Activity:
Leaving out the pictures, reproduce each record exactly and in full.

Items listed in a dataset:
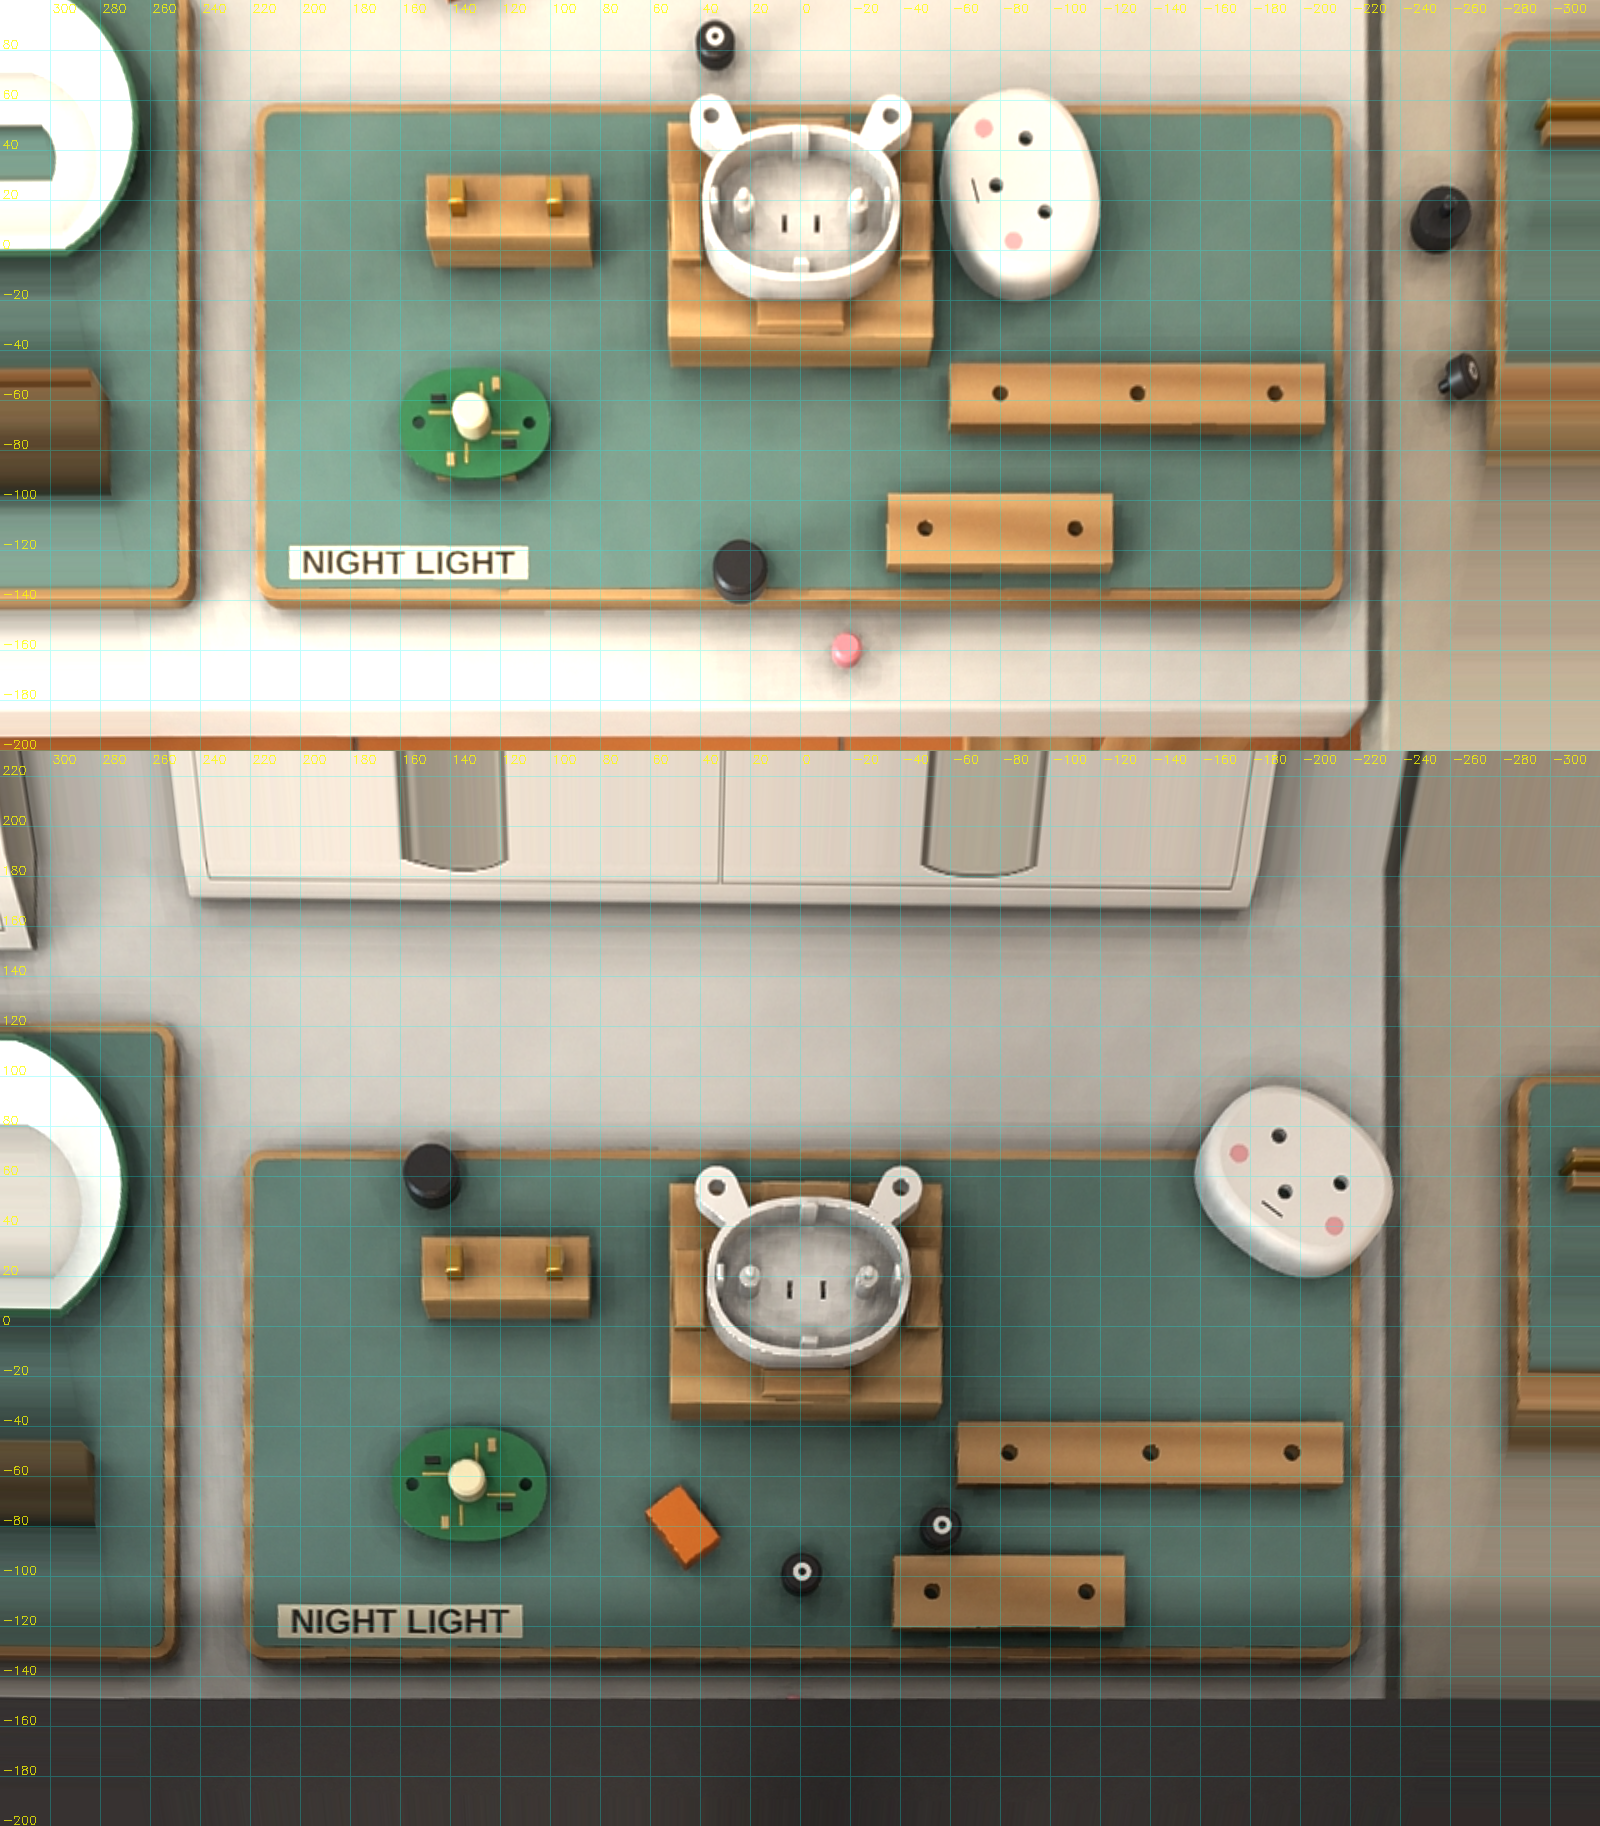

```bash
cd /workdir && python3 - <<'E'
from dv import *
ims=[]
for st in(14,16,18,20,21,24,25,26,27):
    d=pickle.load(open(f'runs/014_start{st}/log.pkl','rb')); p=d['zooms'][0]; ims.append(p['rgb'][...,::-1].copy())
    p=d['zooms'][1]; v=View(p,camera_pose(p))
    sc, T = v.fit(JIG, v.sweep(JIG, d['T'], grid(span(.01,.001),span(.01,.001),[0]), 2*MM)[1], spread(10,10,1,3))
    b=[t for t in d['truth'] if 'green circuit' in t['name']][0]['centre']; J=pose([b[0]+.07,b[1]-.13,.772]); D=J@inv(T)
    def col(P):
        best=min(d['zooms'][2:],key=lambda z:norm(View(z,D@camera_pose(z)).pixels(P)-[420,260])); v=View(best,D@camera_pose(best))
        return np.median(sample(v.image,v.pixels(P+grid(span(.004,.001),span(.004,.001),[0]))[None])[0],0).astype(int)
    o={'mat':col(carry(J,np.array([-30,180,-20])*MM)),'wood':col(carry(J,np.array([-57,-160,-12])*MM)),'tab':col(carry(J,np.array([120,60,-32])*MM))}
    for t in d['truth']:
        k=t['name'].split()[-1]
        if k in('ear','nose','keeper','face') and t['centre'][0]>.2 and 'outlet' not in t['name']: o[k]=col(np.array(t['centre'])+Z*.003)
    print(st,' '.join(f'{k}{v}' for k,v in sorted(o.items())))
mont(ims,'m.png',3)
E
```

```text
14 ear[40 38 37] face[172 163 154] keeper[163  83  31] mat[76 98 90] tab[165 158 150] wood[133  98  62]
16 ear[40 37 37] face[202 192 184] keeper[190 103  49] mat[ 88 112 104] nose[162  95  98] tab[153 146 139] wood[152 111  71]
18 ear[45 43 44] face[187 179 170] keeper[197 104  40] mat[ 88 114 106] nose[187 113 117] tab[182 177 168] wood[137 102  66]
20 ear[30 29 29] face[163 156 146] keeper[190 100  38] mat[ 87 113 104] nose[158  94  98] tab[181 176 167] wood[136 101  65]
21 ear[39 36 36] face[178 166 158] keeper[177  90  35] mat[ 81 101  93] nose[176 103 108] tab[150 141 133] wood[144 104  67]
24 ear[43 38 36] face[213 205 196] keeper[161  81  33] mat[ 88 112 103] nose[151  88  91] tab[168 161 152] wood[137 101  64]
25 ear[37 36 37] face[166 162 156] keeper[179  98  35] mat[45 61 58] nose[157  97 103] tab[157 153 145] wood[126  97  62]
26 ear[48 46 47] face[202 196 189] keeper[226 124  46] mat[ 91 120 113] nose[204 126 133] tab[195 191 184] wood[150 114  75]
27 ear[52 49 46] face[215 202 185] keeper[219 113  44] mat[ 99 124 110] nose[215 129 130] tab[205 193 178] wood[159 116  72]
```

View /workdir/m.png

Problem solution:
```bash
cd /workdir && python3 - <<'E'
from dv import *
ims=[]
for st in(14,16,18,20,21,24,25,26,27):
    d=pickle.load(open(f'runs/014_start{st}/log.pkl','rb')); p=d['zooms'][0]; ims.append(p['rgb'][...,::-1].copy())
    p=d['zooms'][1]; v=View(p,camera_pose(p))
    sc, T = v.fit(JIG, v.sweep(JIG, d['T'], grid(span(.01,.001),span(.01,.001),[0]), 2*MM)[1], spread(10,10,1,3))
    b=[t for t in d['truth'] if 'green circuit' in t['name']][0]['centre']; J=pose([b[0]+.07,b[1]-.13,.772]); D=J@inv(T)
    def col(P):
        best=min(d['zooms'][2:],key=lambda z:norm(View(z,D@camera_pose(z)).pixels(P)-[420,260])); v=View(best,D@camera_pose(best))
        return np.median(sample(v.image,v.pixels(P+grid(span(.004,.001),span(.004,.001),[0]))[None])[0],0).astype(int)
    o={'mat':col(carry(J,np.array([-30,180,-20])*MM)),'wood':col(carry(J,np.array([-57,-160,-12])*MM)),'tab':col(carry(J,np.array([120,60,-32])*MM))}
    for t in d['truth']:
        k=t['name'].split()[-1]
        if k in('ear','nose','keeper','face') and t['centre'][0]>.2 and 'outlet' not in t['name']: o[k]=col(np.array(t['centre'])+Z*.003)
    print(st,' '.join(f'{k}{v}' for k,v in sorted(o.items())))
mont(ims,'m.png',3)
E
```

```text
14 ear[40 38 37] face[172 163 154] keeper[163  83  31] mat[76 98 90] tab[165 158 150] wood[133  98  62]
16 ear[40 37 37] face[202 192 184] keeper[190 103  49] mat[ 88 112 104] nose[162  95  98] tab[153 146 139] wood[152 111  71]
18 ear[45 43 44] face[187 179 170] keeper[197 104  40] mat[ 88 114 106] nose[187 113 117] tab[182 177 168] wood[137 102  66]
20 ear[30 29 29] face[163 156 146] keeper[190 100  38] mat[ 87 113 104] nose[158  94  98] tab[181 176 167] wood[136 101  65]
21 ear[39 36 36] face[178 166 158] keeper[177  90  35] mat[ 81 101  93] nose[176 103 108] tab[150 141 133] wood[144 104  67]
24 ear[43 38 36] face[213 205 196] keeper[161  81  33] mat[ 88 112 103] nose[151  88  91] tab[168 161 152] wood[137 101  64]
25 ear[37 36 37] face[166 162 156] keeper[179  98  35] mat[45 61 58] nose[157  97 103] tab[157 153 145] wood[126  97  62]
26 ear[48 46 47] face[202 196 189] keeper[226 124  46] mat[ 91 120 113] nose[204 126 133] tab[195 191 184] wood[150 114  75]
27 ear[52 49 46] face[215 202 185] keeper[219 113  44] mat[ 99 124 110] nose[215 129 130] tab[205 193 178] wood[159 116  72]
```

View /workdir/m.png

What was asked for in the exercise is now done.